Easter becomes a way of life in our passage from Acts 2. The followers of Jesus devote themselves to one another, to fellowshipping with God and each other. And for them to receive the abundant life Jesus offers means that they “had all things in common,” it says in verse 44. “They would sell their possessions and goods and distribute the proceeds to all, as any had need” (v. 45). Abundant life means giving our stuff away for the sake of the wellbeing of those God adds to our numbers.
That’s how we build nests of hope. We live into Easter. We turn Easter into a verb, something we do, a hope we live out—we become a reason for hope. You are the light of the world; you have the abundant life someone else is dying for; you are Easter. Christ gave his life for you so that you can give yours to someone else. As it says in our passage from I Peter, “Christ also suffered for you, leaving you an example, so that you should follow in his steps” (2:21).
To lose our lives is to gain life. To share all things in common is to find abundant life. To suffer for the sake of your love for each other is to follow Christ toward Easter.
Church happens when we build nests around each other, even when all we can see is darkness, even when we are shadowed by a valley of death, even when we aren’t sure how to take care of ourselves.

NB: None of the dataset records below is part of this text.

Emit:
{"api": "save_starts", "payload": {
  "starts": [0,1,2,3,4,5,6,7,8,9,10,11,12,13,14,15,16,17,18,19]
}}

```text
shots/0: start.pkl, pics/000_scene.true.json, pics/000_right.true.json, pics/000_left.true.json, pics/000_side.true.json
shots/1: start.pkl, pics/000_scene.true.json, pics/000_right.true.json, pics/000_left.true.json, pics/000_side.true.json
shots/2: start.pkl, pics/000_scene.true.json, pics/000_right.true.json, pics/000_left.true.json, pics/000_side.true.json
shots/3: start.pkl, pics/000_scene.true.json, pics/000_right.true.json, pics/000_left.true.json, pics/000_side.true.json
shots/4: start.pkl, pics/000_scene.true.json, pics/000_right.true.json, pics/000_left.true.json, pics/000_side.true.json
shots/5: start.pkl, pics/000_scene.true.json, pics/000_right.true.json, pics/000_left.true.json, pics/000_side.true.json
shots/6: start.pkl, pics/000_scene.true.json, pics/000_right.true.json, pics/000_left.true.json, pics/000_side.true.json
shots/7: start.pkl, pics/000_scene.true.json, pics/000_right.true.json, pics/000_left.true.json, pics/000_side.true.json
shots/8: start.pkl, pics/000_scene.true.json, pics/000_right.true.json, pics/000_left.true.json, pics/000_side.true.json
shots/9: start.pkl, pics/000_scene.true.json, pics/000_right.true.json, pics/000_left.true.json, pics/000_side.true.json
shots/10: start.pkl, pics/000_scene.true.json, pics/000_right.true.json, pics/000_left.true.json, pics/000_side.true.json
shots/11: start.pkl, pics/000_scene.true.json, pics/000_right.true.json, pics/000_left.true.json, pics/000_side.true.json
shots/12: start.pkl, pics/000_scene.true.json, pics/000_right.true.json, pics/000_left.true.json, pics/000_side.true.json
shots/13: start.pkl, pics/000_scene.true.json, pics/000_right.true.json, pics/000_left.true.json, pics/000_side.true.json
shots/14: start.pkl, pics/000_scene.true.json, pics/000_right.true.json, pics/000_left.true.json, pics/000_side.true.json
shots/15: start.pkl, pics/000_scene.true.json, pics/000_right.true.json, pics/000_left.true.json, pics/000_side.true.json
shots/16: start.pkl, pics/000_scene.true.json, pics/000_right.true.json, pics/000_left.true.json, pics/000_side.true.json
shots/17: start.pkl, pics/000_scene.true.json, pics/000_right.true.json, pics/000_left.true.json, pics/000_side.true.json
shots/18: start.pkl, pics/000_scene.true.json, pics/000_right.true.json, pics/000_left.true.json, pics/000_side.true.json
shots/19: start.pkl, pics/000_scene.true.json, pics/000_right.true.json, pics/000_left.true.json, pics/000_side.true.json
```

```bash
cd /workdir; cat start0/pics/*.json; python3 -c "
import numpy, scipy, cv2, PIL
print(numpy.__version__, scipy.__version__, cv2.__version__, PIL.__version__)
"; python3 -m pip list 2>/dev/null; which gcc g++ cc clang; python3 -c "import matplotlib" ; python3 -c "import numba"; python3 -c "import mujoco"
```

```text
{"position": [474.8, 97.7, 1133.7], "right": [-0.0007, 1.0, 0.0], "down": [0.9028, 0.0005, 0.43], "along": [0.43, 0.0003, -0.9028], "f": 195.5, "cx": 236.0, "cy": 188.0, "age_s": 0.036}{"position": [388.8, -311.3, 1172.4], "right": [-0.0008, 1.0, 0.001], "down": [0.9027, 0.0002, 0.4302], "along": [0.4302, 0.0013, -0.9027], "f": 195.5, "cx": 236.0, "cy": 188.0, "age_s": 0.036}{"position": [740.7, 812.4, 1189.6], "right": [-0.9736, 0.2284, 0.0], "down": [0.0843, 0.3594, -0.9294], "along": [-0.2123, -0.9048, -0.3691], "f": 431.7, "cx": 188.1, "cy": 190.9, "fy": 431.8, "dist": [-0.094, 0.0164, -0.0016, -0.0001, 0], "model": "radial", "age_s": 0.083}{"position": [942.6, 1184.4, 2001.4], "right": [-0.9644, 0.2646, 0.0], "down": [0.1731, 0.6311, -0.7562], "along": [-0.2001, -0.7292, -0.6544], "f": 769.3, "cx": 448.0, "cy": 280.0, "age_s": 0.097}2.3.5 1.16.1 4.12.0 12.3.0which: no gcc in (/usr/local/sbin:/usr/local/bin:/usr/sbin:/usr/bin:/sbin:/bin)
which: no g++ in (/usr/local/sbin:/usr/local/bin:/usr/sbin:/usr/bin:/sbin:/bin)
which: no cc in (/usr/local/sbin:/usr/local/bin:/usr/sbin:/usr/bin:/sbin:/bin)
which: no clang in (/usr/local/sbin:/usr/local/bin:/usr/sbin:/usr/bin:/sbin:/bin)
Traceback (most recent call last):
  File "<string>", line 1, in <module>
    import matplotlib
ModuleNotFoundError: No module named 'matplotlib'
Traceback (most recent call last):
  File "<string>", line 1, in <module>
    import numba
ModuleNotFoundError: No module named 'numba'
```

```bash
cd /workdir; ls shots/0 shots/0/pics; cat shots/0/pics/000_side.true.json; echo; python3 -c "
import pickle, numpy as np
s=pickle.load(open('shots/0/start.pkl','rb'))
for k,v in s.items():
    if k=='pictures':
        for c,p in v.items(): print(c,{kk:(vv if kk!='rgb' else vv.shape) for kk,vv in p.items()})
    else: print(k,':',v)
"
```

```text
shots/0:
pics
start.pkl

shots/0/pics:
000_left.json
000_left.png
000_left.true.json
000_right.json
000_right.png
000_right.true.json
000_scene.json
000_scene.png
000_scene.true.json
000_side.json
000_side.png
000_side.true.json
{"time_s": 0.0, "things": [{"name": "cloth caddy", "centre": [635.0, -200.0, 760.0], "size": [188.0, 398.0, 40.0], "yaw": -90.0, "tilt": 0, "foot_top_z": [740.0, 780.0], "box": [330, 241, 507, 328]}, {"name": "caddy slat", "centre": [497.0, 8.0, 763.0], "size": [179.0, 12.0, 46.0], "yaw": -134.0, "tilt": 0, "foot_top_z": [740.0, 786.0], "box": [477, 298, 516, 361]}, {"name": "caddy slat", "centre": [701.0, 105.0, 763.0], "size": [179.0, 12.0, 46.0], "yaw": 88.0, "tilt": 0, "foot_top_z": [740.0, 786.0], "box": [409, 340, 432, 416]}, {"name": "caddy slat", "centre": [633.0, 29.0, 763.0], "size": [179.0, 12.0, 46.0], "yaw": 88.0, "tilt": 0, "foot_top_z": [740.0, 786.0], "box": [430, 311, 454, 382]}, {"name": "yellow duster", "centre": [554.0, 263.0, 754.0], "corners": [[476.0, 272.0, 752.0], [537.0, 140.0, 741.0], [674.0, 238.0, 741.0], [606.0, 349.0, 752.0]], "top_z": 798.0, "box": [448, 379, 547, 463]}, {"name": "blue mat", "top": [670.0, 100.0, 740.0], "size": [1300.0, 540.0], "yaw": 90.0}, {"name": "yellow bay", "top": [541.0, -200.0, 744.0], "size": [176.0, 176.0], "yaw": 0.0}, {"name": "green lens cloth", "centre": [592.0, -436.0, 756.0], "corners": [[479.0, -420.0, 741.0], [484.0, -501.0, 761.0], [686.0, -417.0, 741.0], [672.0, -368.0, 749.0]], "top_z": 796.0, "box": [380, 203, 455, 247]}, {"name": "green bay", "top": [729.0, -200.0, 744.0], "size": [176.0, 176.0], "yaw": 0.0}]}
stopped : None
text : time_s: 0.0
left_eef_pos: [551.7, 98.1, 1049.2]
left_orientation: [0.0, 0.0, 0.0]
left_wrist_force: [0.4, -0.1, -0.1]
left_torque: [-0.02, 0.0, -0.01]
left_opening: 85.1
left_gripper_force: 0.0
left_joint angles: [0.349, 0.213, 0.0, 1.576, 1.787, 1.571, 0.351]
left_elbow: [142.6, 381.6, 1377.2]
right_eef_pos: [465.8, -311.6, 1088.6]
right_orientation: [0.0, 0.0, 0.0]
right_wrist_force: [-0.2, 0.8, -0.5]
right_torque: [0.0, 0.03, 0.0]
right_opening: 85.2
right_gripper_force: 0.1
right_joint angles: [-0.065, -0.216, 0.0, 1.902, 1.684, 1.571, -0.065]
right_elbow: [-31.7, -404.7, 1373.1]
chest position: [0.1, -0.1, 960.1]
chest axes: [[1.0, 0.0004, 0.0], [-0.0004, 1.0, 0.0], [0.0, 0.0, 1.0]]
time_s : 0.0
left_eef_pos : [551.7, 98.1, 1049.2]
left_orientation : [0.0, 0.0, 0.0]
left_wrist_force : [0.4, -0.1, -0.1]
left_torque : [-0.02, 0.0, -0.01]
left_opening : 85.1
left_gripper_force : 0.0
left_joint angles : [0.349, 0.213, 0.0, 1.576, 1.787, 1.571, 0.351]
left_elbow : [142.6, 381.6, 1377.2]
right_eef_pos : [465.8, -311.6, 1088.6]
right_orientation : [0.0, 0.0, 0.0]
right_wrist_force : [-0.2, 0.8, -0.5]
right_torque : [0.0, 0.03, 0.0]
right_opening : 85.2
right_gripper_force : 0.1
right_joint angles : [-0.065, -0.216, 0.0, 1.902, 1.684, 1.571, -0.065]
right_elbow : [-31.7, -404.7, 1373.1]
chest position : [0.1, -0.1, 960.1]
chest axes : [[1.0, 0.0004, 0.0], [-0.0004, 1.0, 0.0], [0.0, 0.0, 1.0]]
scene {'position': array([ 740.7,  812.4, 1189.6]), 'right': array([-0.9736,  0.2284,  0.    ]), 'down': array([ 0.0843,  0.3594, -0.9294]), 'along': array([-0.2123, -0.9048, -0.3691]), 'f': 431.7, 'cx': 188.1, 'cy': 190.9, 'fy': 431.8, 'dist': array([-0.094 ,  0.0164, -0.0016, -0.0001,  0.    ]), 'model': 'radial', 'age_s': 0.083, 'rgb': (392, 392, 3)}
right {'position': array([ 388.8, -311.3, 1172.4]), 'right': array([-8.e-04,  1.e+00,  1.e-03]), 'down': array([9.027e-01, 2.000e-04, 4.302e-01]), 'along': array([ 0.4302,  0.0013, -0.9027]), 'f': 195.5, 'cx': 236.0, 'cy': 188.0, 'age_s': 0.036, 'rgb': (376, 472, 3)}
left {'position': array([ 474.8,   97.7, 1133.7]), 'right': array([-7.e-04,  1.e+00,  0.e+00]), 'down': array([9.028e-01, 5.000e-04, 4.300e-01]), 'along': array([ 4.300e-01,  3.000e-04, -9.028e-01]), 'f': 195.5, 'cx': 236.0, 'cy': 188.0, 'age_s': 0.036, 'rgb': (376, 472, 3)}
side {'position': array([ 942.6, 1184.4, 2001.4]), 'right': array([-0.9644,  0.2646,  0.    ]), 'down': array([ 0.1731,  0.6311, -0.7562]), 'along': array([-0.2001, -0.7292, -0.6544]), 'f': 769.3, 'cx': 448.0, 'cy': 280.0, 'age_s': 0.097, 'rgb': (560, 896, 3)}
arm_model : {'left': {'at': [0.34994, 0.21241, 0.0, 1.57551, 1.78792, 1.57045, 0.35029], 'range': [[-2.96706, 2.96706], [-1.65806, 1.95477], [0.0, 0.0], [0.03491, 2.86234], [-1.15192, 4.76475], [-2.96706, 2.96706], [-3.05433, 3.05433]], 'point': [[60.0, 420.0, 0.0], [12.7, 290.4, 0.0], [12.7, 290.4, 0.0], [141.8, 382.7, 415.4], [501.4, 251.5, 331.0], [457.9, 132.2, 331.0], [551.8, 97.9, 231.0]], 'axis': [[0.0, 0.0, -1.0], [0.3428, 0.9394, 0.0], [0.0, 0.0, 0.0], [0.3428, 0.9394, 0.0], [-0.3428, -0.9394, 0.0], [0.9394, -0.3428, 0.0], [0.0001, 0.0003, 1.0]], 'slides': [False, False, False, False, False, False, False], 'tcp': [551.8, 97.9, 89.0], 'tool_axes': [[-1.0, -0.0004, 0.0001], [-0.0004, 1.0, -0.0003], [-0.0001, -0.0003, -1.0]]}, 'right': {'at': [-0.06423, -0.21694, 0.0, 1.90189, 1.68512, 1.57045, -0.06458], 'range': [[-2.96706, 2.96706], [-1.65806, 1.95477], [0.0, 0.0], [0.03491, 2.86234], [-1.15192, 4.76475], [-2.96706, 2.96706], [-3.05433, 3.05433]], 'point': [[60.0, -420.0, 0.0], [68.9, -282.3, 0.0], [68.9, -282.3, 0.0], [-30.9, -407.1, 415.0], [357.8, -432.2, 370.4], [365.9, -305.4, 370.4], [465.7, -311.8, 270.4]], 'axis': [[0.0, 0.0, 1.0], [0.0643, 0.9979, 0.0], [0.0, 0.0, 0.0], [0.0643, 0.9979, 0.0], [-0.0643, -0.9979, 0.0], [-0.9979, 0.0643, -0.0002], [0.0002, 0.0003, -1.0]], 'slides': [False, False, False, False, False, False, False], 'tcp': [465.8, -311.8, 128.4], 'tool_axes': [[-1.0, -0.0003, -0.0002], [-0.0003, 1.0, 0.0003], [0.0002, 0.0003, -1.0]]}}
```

We nest. We provide for one another. We let God weave our lives together into a place where new life, abundant life, is born.
Psalm 23 ends with a hope. This Psalmist who walks through death, who eats in the presence of enemies, takes us into God’s abundant life. The Psalm closes with this line: “I shall dwell in the house of the Lord my whole life long” (Psalm 23:6). And God’s house is a nest; we build it anywhere, like birds; our praying and sharing together is this nest. Nests happen in Cameron’s hospital room. Nests happen when we garden together at the Women’s shelter. And these nests are a sign of Easter—making nests of abundant life is how we turn our Easter hope into a verb, something we do, a way for us to participate in God’s life-giving presence.
In John’s Gospel, the Holy Spirit descends from heaven in the form of a dove. And like a bird, the Holy Spirit gathers our scattered lives from the darkness and weaves us together into a nest of hope, into the space where Easter still happens, into hope made flesh.